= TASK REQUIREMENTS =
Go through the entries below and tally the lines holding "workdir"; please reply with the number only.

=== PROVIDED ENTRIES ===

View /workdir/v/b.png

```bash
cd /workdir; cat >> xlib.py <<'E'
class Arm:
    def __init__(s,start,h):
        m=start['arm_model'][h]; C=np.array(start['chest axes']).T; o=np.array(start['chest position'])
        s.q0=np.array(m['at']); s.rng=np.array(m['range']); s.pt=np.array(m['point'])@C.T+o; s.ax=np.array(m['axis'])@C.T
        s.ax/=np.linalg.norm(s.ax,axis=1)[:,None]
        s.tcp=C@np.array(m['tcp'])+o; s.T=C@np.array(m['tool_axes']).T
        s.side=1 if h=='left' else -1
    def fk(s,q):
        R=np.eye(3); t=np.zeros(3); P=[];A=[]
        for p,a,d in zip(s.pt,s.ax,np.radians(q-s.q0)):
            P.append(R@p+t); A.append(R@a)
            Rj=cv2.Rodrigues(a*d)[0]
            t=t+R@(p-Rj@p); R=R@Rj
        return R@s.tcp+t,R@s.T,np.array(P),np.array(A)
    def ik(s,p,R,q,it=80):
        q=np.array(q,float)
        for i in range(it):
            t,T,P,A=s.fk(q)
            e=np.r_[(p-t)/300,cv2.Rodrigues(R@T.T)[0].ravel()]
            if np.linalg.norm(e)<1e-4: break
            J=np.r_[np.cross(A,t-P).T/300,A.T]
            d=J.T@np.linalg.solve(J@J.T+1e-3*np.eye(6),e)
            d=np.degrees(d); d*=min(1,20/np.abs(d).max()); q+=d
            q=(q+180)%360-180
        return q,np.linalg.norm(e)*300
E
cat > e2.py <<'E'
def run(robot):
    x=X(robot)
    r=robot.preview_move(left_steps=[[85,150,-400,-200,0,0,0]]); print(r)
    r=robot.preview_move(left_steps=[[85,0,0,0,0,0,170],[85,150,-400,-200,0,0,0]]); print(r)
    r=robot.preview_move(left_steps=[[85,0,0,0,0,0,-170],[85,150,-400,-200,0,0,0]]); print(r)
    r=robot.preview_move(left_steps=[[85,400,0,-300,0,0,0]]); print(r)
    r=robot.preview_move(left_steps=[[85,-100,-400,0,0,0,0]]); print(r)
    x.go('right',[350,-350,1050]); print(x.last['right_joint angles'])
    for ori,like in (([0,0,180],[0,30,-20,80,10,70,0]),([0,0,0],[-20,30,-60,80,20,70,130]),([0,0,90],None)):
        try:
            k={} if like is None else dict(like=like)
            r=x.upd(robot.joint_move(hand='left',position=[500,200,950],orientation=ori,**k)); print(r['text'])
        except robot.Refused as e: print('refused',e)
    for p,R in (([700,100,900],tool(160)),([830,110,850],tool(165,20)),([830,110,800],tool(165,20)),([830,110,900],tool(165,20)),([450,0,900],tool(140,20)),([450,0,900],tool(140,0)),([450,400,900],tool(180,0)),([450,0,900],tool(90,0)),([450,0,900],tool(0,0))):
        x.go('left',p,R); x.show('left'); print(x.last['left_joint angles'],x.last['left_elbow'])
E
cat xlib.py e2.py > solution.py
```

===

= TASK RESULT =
2